There are an estimated 750,000 to 1.5 million of these “American citizens” currently being raised and indoctrinated in mainland China, taught to hate America and Western Civilization as a whole.
As Justice Alito warned, this ruling continues to allow a person whose only connection to this country is a brief stay on American soil at birth to travel the world on a U.S. passport, enter our country freely, vote in our elections, run for political office, and retain citizenship even if they harbor deep hatred for America or actively plot to harm it.
If an adversarial government can effectively manufacture U.S. citizens at will through birth tourism, then birthright citizenship needs to be seen as the massive national security threat that it is.
The American Revolution itself was premised on the idea that governments derive just powers from the consent of the governed, which means citizenship and government must be considered a two-way relationship.

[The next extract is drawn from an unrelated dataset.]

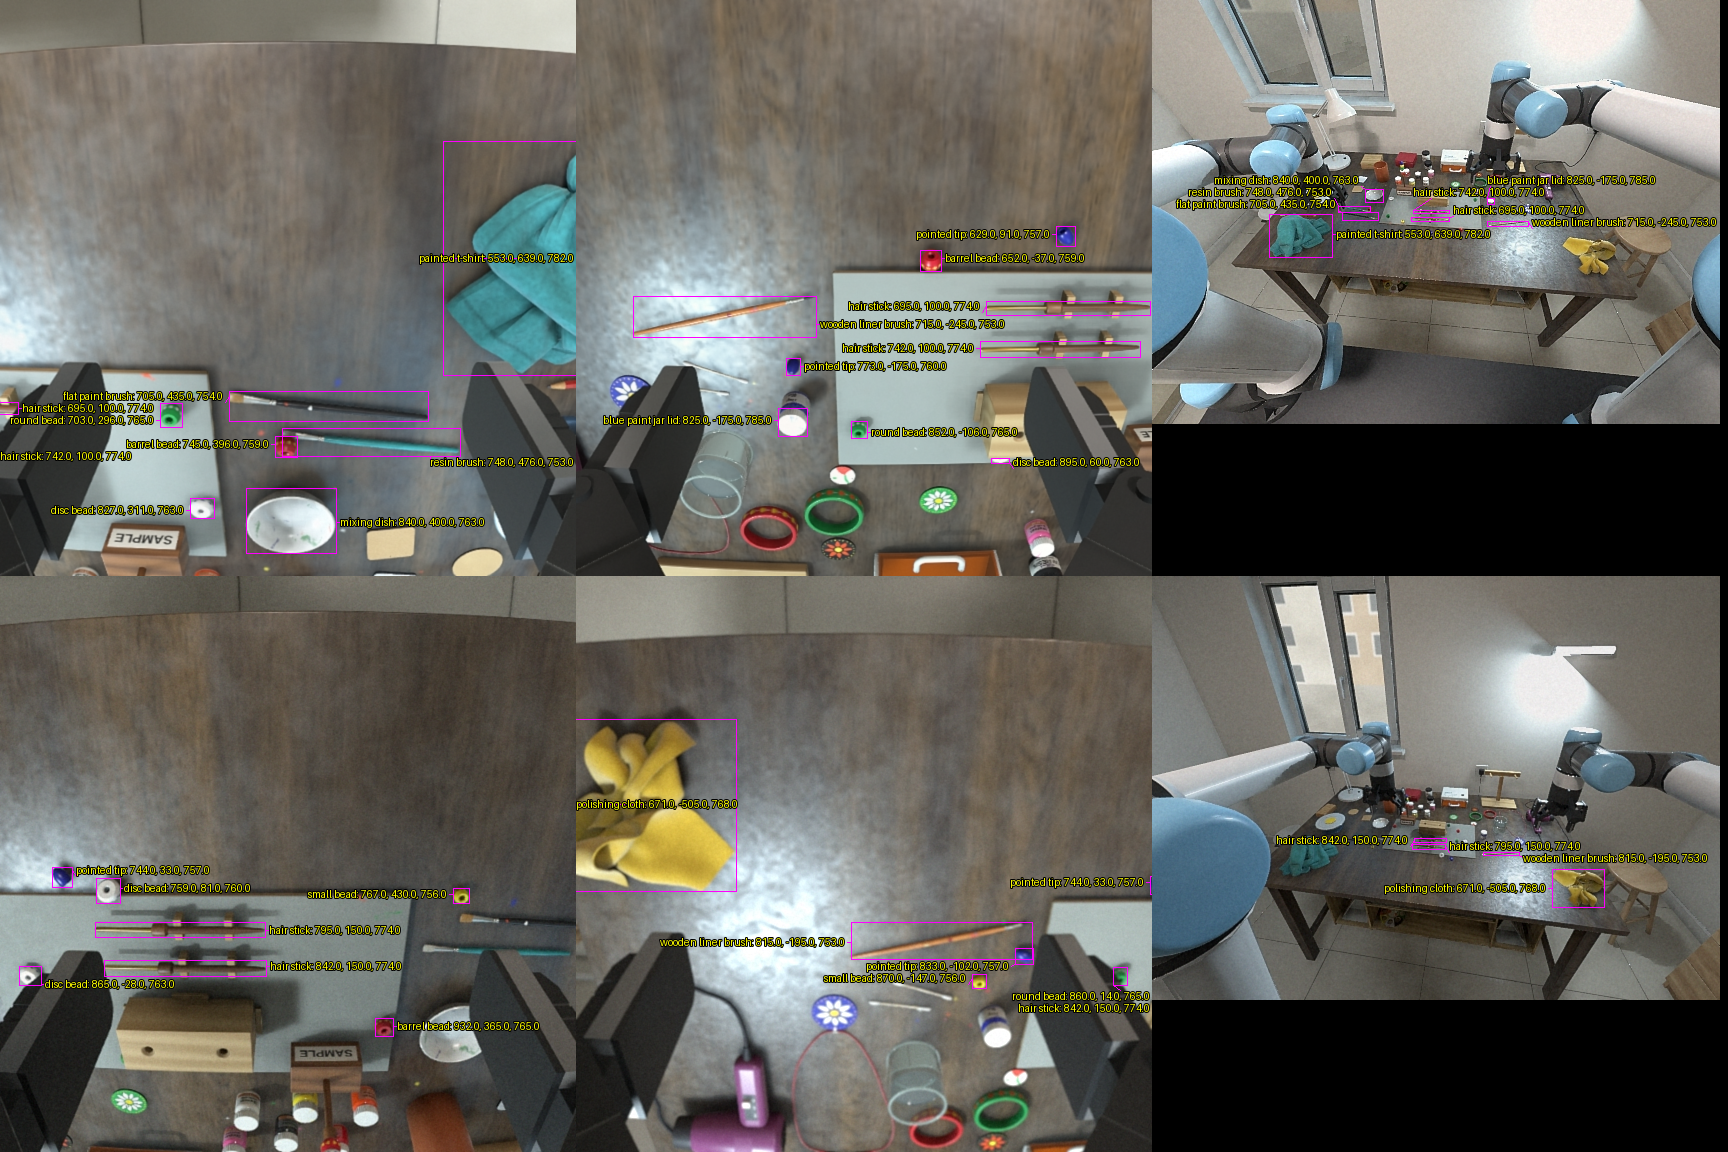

True citizenship requires mutual political consent between the individual and the sovereign nation. Without it, a person may be physically present on our soil, but they unequivocally remain legally and philosophically outside our political community.
As Justice Alito pointed out, while Congress holds the power to confer citizenship on others by statute, the Constitution itself does not mandate the degradation of American citizenship for everyone who happens to cross our borders.
Birthright citizenship was never intended to serve as a constitutional loophole for trespassers, temporary tourists, or hostile foreign powers.
American citizenship is a priceless inheritance, not a cheap commodity to be harvested by those who wish us harm.
No sovereign nation can survive if it abandons the right to decide who belongs to its national family.